Ani Pema Chödrön was born Deirdre Blomfield-Brown in 1936, in New York City. She attended Miss Porter's School in Connecticut and graduated from the University of California at Berkeley. She taught as an elementary school teacher for many years in both New Mexico and California. Pema has two children and three grandchildren.

While in her mid-thirties, Ani Pema traveled to the French Alps and encountered Lama Chime Rinpoche, with whom she studied for several years. She became a novice nun in 1974 while studying with Lama Chime in London. His Holiness the Sixteenth Karmapa came to Scotland at that time, and Ani Pema received her ordination from him.

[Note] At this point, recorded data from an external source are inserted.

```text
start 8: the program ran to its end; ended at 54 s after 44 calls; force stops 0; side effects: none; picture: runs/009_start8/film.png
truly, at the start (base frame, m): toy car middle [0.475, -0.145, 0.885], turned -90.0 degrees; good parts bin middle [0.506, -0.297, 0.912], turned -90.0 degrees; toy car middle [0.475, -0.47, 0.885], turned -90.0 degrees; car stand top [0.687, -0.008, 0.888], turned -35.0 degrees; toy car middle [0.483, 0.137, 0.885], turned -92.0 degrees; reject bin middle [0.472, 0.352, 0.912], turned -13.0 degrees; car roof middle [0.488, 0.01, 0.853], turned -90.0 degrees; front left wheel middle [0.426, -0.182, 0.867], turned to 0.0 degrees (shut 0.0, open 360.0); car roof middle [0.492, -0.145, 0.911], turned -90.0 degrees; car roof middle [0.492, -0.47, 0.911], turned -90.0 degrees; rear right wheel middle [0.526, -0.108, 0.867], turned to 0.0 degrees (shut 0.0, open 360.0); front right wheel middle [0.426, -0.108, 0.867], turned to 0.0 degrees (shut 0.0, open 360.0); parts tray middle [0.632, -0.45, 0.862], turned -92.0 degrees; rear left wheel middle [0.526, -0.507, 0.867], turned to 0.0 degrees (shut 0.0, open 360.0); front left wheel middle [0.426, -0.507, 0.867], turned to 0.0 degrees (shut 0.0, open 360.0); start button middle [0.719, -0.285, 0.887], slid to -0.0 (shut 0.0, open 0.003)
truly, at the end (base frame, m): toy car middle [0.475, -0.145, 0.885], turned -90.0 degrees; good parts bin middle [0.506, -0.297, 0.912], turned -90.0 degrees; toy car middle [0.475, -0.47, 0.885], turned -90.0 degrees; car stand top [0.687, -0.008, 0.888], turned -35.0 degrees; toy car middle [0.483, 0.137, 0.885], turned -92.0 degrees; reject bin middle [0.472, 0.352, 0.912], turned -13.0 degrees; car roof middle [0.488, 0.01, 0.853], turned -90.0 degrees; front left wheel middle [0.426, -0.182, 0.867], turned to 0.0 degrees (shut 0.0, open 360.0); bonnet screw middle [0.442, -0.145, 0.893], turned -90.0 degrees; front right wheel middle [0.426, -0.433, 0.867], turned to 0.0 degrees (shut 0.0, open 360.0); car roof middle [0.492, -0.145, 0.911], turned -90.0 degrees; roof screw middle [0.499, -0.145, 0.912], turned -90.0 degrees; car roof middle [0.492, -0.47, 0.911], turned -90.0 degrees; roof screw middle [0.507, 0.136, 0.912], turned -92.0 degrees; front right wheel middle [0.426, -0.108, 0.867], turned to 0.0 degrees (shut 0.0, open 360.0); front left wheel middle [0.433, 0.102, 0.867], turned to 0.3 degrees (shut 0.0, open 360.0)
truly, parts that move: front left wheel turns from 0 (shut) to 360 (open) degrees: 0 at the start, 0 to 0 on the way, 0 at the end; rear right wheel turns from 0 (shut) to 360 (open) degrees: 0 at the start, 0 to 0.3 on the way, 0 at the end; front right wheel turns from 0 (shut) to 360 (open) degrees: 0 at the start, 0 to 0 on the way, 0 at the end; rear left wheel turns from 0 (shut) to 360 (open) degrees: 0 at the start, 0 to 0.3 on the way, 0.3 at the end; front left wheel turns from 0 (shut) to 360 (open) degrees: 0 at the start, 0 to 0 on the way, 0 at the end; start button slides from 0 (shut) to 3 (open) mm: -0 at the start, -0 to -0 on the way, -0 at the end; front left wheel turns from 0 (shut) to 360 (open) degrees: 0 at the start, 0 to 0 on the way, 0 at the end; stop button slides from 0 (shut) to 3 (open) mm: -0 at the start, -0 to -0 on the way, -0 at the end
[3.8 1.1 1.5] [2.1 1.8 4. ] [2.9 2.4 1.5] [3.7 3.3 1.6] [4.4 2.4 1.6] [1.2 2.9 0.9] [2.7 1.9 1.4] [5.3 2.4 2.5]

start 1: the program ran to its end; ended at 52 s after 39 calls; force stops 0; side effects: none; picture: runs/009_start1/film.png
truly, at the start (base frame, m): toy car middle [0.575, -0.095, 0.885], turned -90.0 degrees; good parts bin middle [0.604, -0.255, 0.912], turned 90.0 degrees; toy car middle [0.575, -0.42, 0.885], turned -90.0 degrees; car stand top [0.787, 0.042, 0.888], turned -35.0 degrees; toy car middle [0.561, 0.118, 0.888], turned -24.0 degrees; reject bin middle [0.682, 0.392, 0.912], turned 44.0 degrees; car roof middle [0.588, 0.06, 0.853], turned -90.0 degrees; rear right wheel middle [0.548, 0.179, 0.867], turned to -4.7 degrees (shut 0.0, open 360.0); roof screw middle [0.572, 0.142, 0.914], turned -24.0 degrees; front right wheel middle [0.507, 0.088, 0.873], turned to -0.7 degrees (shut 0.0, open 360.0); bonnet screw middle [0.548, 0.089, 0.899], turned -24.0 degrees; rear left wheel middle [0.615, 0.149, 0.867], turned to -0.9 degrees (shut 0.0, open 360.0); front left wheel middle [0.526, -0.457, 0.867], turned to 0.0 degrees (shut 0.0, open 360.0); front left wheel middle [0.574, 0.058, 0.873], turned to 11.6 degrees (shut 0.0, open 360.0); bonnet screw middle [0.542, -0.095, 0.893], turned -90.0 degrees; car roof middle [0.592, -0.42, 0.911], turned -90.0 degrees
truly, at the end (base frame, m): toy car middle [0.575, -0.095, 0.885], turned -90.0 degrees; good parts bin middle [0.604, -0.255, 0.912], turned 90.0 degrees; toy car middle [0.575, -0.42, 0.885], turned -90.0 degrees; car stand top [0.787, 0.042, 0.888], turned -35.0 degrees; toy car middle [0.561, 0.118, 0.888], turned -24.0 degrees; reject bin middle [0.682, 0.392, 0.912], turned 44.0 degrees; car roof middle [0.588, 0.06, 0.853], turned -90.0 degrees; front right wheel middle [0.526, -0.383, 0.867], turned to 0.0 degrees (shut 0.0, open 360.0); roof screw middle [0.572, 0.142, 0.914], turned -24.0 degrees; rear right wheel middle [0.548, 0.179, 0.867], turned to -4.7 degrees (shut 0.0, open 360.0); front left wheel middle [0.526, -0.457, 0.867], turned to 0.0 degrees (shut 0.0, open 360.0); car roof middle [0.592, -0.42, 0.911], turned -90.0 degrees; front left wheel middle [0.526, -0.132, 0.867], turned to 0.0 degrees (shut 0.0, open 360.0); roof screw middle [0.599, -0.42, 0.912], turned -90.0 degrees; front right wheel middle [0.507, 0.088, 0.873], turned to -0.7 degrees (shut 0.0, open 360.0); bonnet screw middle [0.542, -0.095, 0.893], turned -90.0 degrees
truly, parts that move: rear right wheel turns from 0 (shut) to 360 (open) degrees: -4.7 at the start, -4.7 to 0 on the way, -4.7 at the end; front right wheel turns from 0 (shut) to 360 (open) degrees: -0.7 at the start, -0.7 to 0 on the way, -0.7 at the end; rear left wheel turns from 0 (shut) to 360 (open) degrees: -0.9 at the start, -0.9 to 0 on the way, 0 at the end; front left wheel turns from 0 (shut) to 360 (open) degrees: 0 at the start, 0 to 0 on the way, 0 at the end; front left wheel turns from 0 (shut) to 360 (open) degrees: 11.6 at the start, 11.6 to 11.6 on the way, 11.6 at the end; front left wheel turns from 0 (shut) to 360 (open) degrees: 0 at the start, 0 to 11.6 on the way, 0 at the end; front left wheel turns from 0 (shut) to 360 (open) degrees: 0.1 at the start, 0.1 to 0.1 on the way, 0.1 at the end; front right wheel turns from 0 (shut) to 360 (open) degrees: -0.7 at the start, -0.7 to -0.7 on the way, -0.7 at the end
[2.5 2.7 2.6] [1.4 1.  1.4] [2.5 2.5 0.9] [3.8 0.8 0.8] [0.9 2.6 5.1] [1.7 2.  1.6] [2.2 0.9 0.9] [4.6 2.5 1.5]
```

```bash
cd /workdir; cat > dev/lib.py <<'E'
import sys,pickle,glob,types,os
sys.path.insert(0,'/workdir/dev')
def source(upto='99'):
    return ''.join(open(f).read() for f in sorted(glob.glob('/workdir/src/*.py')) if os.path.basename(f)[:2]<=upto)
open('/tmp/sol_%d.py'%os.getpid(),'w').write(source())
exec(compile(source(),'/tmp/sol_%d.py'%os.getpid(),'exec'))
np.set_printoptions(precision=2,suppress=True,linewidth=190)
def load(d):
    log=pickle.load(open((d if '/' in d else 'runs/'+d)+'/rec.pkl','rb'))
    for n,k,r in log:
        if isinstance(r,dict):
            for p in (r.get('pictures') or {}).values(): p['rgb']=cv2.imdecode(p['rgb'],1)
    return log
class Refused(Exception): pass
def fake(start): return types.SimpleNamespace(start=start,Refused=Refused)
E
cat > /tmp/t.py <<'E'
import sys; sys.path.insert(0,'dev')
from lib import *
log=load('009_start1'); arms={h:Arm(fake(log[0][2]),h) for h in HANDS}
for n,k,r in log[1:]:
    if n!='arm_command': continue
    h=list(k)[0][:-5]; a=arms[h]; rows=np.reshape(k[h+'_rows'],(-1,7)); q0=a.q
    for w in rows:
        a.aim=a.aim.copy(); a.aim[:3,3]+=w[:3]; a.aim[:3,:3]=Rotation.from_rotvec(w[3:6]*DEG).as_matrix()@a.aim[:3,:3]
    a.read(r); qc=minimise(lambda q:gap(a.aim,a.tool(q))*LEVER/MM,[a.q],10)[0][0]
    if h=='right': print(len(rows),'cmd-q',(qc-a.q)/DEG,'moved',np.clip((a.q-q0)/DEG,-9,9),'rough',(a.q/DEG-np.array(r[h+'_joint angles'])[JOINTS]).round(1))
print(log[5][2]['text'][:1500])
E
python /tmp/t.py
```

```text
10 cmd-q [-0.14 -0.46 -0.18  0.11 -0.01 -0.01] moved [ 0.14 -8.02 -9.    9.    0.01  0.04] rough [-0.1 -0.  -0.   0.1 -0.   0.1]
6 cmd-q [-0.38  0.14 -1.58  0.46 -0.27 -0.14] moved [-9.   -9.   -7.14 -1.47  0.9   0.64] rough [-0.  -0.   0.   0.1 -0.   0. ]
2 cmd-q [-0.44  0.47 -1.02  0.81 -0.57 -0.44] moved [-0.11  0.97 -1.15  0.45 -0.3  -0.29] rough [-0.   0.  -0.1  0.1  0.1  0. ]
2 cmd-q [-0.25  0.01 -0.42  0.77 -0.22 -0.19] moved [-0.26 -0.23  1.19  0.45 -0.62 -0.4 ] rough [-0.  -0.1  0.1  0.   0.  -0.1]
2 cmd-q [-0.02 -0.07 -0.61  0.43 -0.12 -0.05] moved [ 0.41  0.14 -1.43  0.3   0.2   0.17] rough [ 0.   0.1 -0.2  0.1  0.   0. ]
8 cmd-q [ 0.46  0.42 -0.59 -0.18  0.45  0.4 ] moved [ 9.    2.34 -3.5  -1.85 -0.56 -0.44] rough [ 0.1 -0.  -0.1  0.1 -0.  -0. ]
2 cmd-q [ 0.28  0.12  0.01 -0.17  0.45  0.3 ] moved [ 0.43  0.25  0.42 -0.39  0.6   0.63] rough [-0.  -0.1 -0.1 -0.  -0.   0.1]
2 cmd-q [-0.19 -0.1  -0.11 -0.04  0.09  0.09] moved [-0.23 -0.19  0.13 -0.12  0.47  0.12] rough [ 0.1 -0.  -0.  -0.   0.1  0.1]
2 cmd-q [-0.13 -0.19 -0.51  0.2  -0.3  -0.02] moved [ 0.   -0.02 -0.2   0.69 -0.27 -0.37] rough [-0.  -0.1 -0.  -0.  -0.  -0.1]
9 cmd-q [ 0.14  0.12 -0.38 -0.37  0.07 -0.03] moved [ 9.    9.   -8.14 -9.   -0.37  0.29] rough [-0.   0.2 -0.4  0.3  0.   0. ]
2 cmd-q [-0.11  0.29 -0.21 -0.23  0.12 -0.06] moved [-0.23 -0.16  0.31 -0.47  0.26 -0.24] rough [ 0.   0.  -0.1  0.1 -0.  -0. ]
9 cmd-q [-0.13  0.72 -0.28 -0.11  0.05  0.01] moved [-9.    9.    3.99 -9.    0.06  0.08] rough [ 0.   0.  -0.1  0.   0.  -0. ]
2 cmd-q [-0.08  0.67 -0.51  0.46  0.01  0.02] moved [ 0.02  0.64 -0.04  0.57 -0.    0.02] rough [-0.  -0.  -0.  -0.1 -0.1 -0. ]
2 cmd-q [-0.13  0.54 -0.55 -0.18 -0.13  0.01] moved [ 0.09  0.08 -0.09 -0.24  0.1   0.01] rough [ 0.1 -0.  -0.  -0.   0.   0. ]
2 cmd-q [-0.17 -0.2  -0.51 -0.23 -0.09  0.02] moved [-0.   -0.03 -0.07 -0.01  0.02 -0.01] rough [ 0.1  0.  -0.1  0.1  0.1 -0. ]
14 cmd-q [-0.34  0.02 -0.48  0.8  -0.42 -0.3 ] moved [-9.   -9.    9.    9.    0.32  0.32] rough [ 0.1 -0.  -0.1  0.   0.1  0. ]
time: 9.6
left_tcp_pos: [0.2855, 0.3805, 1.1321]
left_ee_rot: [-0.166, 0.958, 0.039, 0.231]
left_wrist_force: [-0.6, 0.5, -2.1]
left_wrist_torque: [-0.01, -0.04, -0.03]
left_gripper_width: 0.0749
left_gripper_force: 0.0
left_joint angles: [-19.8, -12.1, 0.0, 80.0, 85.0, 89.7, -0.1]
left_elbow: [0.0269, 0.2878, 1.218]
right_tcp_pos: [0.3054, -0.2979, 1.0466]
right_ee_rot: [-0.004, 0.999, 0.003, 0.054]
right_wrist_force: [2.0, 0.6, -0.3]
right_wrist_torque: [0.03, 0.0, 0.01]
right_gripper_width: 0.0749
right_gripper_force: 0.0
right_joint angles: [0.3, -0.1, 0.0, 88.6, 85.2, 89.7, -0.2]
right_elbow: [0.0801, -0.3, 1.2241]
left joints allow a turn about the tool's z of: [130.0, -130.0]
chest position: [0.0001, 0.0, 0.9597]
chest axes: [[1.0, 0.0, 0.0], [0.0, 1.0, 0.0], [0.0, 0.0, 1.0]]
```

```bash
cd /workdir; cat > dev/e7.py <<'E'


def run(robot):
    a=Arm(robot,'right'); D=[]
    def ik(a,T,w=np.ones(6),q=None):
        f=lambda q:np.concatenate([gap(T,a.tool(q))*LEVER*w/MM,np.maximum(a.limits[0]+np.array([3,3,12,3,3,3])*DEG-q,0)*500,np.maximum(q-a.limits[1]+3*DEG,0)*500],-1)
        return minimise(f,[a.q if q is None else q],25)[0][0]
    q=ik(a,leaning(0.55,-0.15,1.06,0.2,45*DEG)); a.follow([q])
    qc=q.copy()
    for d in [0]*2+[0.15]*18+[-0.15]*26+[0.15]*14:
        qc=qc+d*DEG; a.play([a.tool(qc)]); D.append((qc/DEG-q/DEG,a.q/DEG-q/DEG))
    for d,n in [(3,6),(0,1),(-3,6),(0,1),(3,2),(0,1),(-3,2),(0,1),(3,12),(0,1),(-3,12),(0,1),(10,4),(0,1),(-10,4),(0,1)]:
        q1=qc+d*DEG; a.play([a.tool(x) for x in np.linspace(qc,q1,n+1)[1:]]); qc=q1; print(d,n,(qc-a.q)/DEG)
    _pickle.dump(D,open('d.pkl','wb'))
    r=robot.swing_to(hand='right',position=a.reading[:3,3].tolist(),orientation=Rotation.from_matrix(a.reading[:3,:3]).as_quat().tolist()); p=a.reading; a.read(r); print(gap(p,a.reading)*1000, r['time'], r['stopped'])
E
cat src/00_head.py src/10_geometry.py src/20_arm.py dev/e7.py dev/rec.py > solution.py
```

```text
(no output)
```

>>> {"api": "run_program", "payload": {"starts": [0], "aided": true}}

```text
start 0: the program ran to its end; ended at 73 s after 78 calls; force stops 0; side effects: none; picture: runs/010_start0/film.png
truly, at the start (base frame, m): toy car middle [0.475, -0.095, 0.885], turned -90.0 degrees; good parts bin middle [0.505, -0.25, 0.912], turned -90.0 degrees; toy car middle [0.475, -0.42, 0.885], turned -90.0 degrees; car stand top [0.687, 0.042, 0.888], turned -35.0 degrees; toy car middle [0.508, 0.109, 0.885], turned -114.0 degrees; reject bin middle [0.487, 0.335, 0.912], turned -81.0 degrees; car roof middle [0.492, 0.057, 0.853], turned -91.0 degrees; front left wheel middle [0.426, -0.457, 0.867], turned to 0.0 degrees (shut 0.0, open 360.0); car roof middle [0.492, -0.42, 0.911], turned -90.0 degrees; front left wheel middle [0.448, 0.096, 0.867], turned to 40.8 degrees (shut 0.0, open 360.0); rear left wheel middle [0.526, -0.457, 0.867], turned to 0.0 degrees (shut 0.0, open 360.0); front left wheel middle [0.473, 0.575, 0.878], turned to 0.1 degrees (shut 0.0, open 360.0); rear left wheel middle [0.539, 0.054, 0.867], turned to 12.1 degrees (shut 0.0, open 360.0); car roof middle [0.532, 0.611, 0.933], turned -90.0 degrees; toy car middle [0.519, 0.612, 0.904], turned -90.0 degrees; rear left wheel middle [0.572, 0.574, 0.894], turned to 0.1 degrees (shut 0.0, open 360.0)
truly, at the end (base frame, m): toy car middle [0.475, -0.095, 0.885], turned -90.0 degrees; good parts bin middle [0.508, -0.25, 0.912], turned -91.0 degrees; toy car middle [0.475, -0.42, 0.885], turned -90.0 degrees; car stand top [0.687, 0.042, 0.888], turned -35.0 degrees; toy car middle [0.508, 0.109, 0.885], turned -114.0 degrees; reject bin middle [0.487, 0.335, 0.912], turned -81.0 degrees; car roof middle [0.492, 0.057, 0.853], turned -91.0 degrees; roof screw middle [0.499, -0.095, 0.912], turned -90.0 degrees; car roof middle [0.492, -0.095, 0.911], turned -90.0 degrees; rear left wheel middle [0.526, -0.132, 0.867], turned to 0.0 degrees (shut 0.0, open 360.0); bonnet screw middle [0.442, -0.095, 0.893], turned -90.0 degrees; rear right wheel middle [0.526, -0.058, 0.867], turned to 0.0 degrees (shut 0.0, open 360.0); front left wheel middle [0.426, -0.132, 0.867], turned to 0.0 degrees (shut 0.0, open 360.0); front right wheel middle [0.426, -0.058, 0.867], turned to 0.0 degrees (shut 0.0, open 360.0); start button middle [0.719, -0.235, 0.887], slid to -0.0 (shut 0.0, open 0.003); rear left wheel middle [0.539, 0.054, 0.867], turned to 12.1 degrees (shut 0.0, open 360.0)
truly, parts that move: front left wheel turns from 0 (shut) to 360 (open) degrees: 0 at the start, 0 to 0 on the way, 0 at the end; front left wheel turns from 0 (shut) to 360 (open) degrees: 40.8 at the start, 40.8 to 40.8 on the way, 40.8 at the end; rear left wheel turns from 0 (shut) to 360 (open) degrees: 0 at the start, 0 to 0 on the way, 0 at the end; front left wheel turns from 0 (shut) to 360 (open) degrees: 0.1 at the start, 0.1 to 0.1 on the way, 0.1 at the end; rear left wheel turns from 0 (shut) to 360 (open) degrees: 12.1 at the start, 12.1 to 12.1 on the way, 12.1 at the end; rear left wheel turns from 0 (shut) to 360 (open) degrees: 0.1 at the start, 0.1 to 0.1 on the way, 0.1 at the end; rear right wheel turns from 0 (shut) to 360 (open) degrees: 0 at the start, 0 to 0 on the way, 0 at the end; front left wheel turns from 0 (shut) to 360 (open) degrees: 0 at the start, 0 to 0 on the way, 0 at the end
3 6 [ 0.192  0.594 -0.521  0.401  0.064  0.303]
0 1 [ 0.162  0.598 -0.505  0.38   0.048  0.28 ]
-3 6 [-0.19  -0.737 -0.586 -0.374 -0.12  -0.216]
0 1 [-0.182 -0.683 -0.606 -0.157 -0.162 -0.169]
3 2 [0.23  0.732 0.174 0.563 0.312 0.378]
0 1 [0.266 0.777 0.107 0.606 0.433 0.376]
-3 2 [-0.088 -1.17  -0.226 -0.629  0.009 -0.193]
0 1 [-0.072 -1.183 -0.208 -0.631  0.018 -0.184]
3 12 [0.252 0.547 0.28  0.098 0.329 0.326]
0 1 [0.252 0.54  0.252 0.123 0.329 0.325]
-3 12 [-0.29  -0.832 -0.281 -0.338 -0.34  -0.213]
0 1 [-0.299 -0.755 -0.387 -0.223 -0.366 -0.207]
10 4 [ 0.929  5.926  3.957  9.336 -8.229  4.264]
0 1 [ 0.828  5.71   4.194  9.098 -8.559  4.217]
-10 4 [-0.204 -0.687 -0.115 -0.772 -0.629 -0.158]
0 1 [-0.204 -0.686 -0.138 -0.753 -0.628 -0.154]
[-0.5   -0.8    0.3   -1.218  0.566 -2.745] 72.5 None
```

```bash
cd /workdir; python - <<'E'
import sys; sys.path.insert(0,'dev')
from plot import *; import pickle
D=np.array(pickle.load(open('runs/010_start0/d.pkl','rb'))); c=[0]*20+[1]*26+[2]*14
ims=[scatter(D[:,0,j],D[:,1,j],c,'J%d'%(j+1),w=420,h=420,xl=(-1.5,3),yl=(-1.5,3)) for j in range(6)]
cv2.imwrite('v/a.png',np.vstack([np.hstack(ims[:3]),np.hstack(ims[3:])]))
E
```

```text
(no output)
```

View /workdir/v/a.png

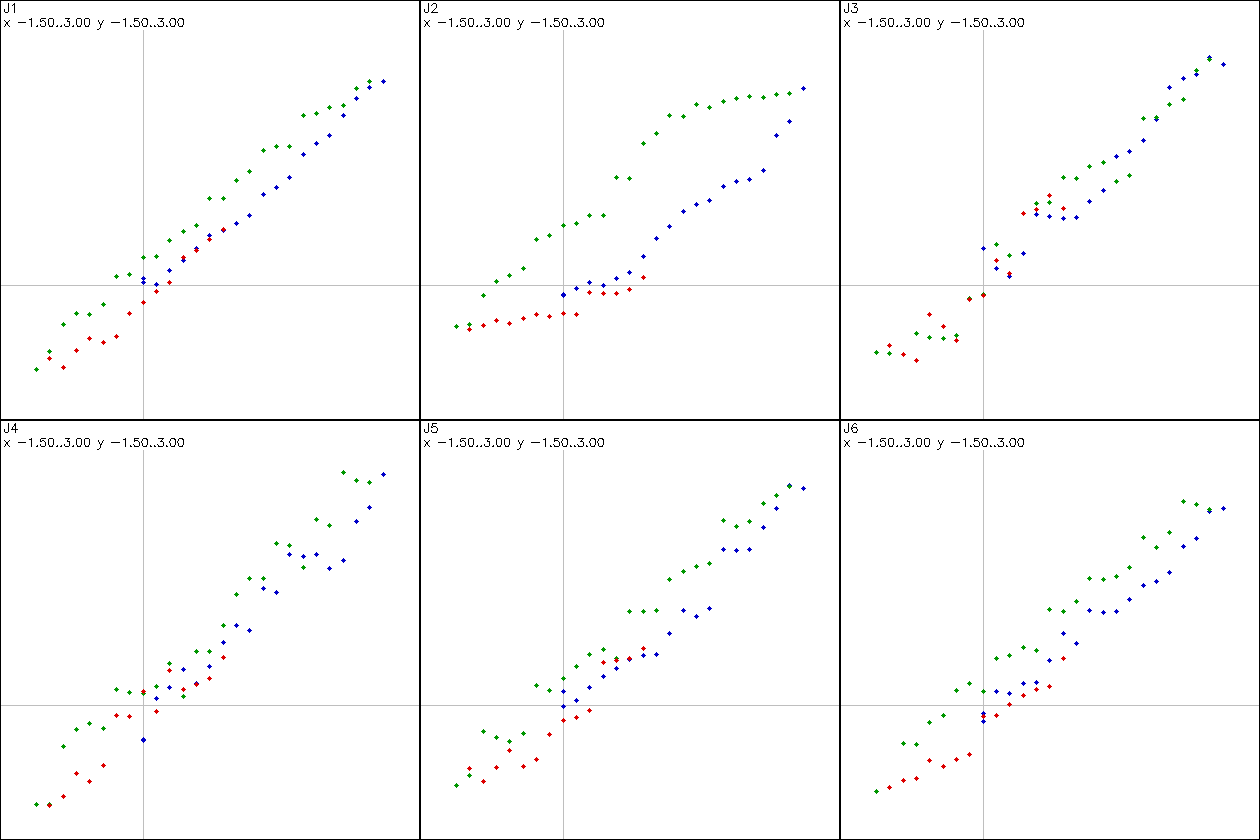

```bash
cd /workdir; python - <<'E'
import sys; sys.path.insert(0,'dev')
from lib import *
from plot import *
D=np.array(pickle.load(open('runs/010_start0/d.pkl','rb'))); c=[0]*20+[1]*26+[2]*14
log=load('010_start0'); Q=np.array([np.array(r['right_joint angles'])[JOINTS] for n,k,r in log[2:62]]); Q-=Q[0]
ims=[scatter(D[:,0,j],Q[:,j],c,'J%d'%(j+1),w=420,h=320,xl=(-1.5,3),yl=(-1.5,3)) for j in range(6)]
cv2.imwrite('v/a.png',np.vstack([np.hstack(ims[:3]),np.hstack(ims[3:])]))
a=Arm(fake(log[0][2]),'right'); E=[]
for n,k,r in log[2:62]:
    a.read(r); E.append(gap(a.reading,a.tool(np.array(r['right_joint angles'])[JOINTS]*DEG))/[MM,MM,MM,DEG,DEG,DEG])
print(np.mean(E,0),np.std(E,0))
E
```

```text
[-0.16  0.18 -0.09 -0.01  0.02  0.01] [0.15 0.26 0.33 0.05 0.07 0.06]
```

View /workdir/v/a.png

Pema first met her root guru, Chögyam Trungpa Rinpoche, in 1972. Lama Chime encouraged her to work with Rinpoche, and it was with him that she ultimately made her most profound connection, studying with him from 1974 until his death in 1987. At the request of the Sixteenth Karmapa, she received the full bikshuni ordination in the Chinese lineage of Buddhism in 1981 in Hong Kong.

Ani Pema served as the director of Karma Dzong in Boulder, Colorado until moving in 1984 to rural Cape Breton, Nova Scotia to be the director of Gampo Abbey. Chögyam Trungpa Rinpoche gave her explicit instructions on establishing this monastery for western monks and nuns.

Ani Pema currently teaches in the United States and Canada and plans for an increased amount of time in solitary retreat under the guidance of Venerable Dzigar Kongtrul Rinpoche.

Ani Pema is interested in helping establish Tibetan Buddhist monasticism in the West, as well as continuing her work with western Buddhists of all traditions, sharing ideas and teachings. Her non-profit, The Pema Chödrön Foundation, was set up to assist in this purpose.

She has written several books: The Wisdom of No Escape, Start Where You Are, When Things Fall Apart, The Places that Scare You, No Time To Lose, Practicing Peace in Times of War, How to Meditate, and Living Beautifully. All are available from Shambhala Publications and Sounds True.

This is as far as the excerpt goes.